As developing countries seek to phase out the use of coal in power plants due to dangerous emissions, China has rapidly expanded its market for coal. At multiple ports, internationally, ships queue to load coal for furnaces in China, “which has evolved virtually overnight from a coal exporter to one of the world’s leading buyers,” according to the China blog. EnvironmentalNews. China accounts for half of the six billion tons of coal burned around the world each year, causing pollutants to leak into the atmosphere anyway, despite attempts by developed countries to stop them. The rush to the Chinese market has helped double the price of coal in five years, a figure not lost on China’s investment research firms.

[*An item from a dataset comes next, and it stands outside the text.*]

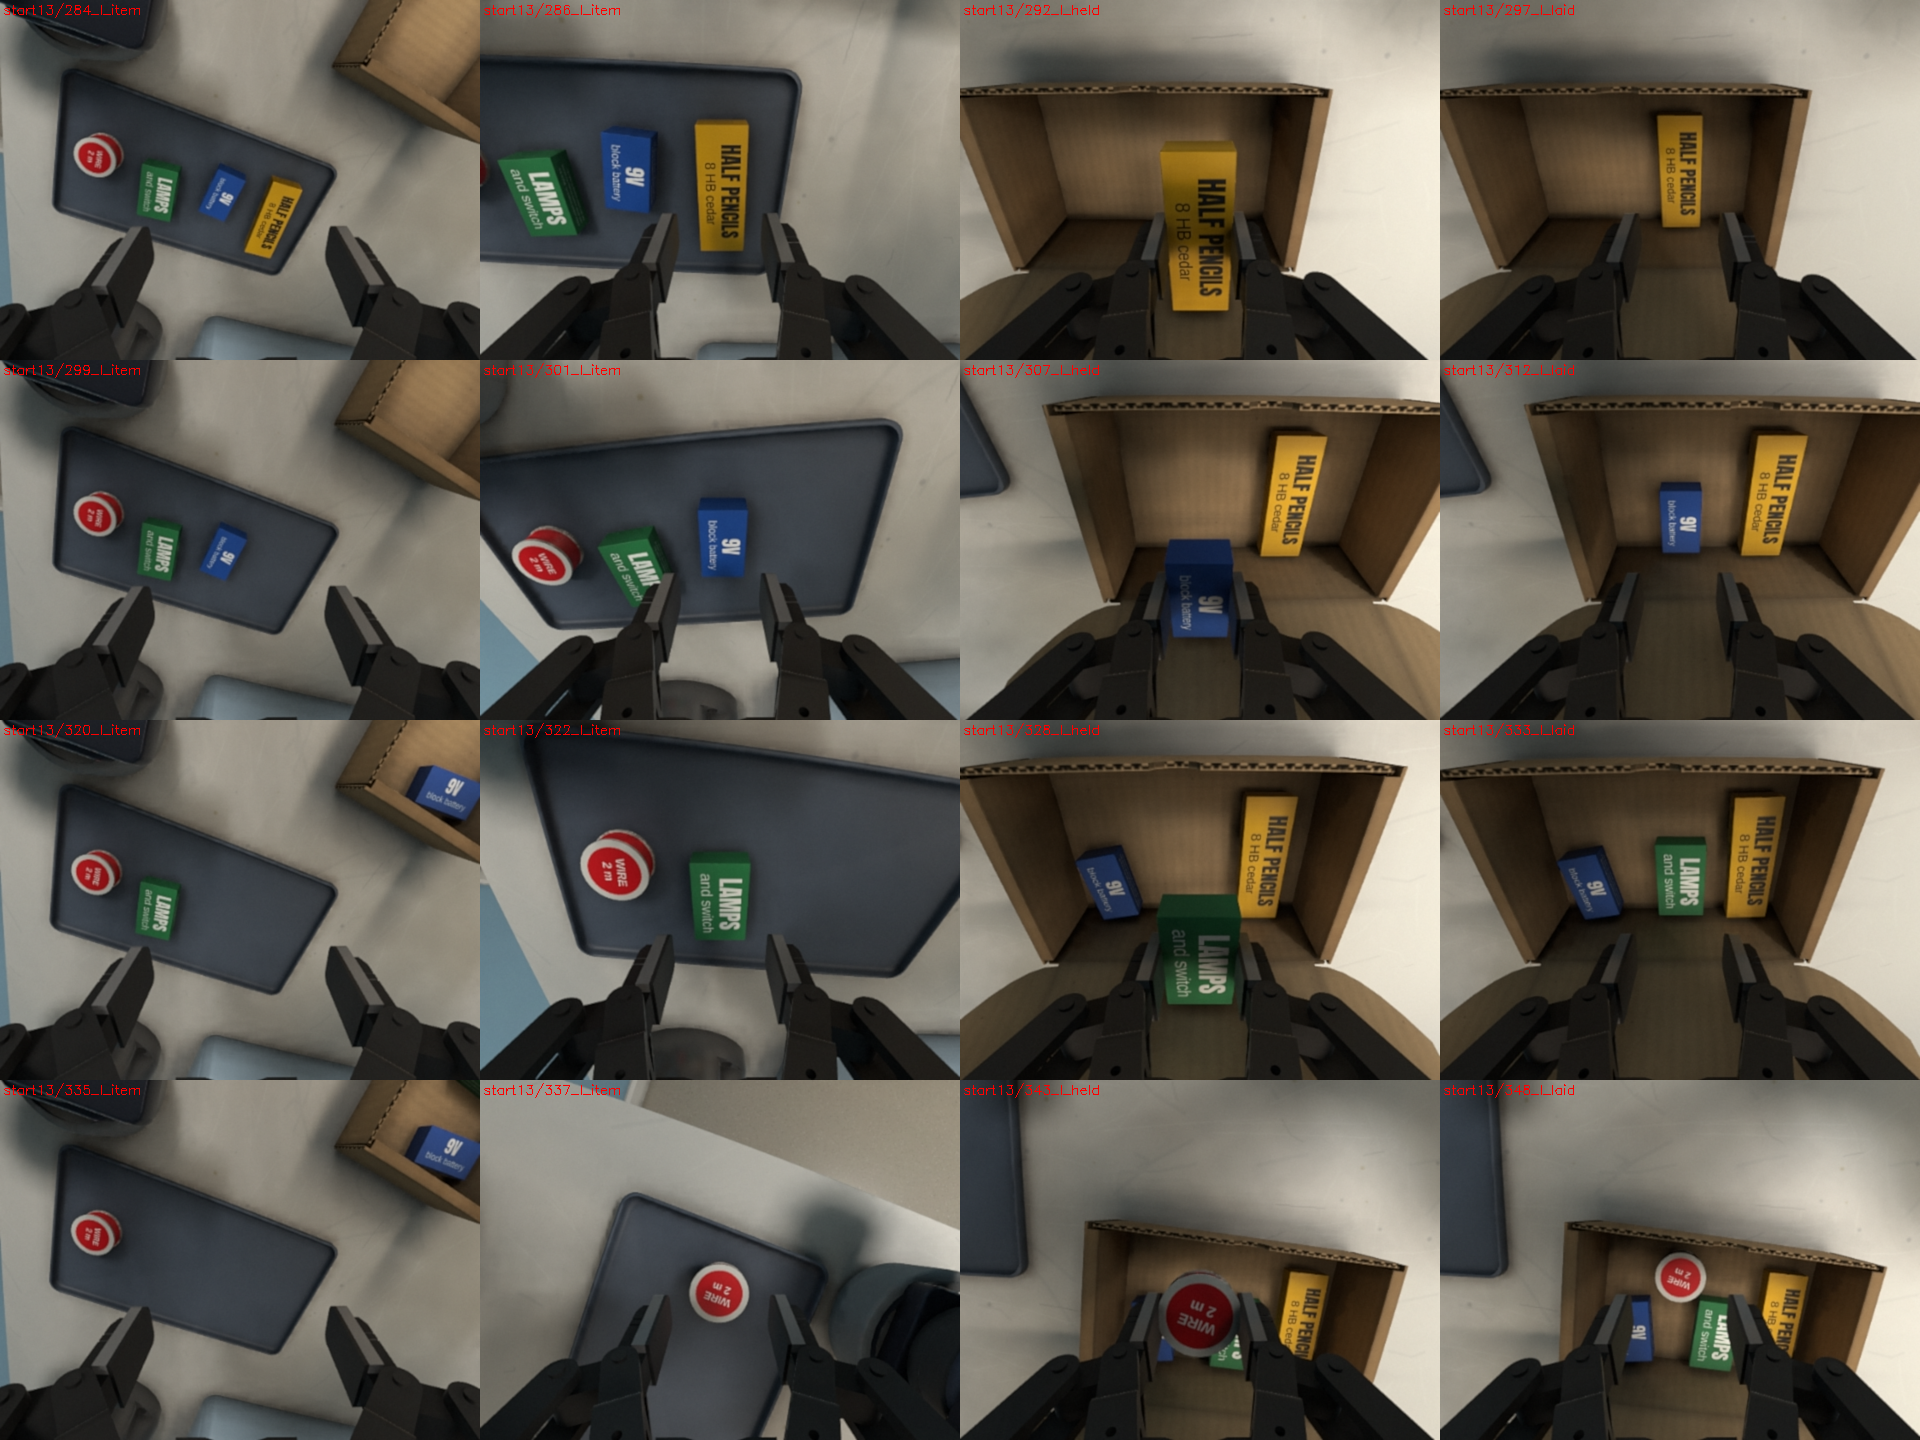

David Graham-Caso, a spokesman for the Sierra Club, says: “This is the worst case scenario.” His “Beyond Coal” campaign has helped block 139 proposed coal plants in the United States in recent years. “We don’t want this coal burned here, but we don’t want it burned at all. This is undermining everything we’ve achieved.”

China Environmental News highlights the current “love-hate relationship that many rich countries have with coal.” “Environmental laws have made it increasingly difficult to build new coal-fired power plants, but they don’t restrict coal extraction to the same extent…because the coal trade is a lucrative business and because the labor-intensive mining industry work creates jobs. China is expected to import up to 150 million tonnes this year to continue the lucrative export trade industry and needs to do so because much of its own coal is low-grade. Still, China is perceived as the biggest polluter, which could have an effect on imports to countries seeking to enforce regulations on worker safety and emissions standards, due to concerns about the global implications of China’s environmental practices. In addition, some internal financial losses could occur due to the response of citizens to China’s environmental practices.